Roll Size Optimisation: Background Info

In this section you find more in-depth information on some central aspects of Roll Size Optimisation. Should you have questions that aren't answered here please contact us.

Data Required by Roll Size Optimisation

If you want us to perform a Roll Size Optimisation for you we need your order data from several months of the past containing the following information.

Order Data
  • Order Number
  • Customer Name
    (not mandatory, but nice to have)
  • Due date
  • Board grade
  • Flute type
  • Quantity to produce (finished goods)
  • Number out in conversion
  • Corrugator sheet width
  • Corrugator sheet length
  • No Trim Required
    (flag indicating orders that can be run on the corrugator without side trim)
Corrugator Data
  • Machine width
  • Minimum roll size which can / should be used
  • Minimum trim
  • Minimum run length
  • Overrun tolerance
  • Cost per production hour
  • Machine speed per flute

How Roll Size Optimisation Selects Orders to Schedule

When trying to schedule the orders of several months in retrospect, it is unknown which orders were available for scheduling when the planner planned them, and which paper sizes were available. Therefore, Roll Size Optimisation (RSO) can only try to simulate realistic conditions, and does this the following way:

First RSO assumes that the date given in the order is the date the order should run on the corrugator. Then, RSO creates a schedule for each date for which there are orders, by scheduling each grade of that date.

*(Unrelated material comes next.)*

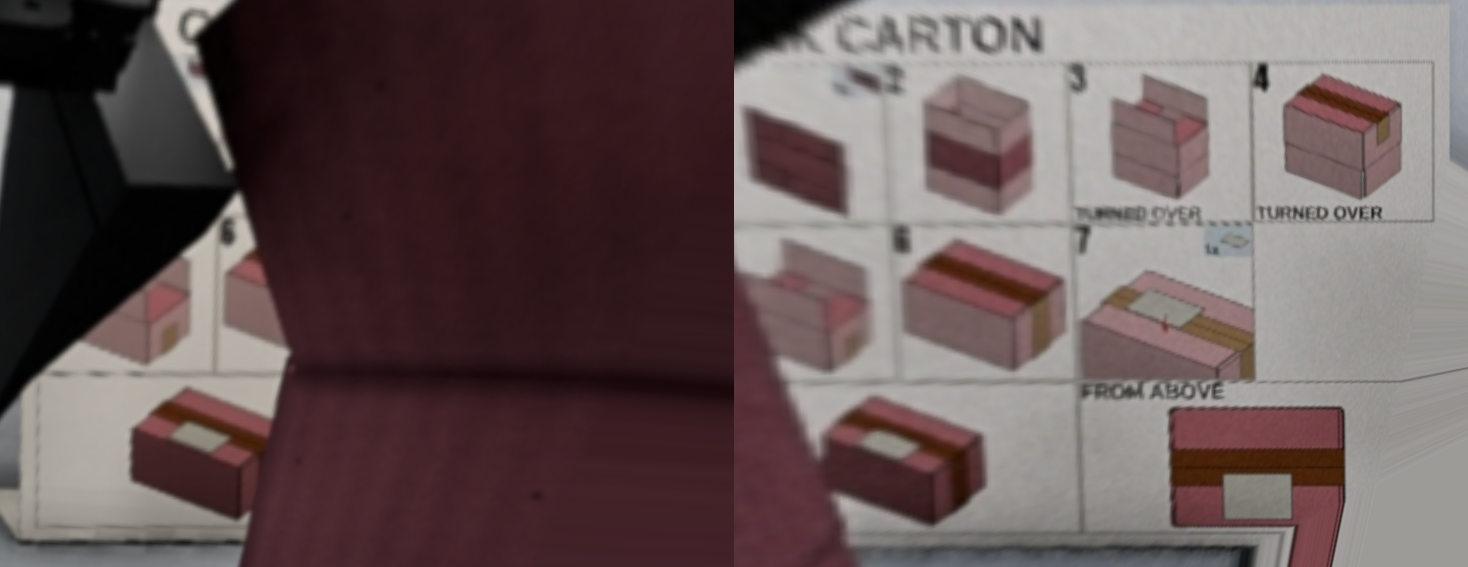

For a given grade, RSO first attempts to schedule exactly the orders of that day. If it can successfully plan them all, it continues with the next grade. If not, RSO will try again including of the next day; if it finds a complete result, that result is used; if not, RSO adds another day (up to 5 work days may be added).

If no complete solution can be found, then RSO will leave the problem orders (completely or partially) behind.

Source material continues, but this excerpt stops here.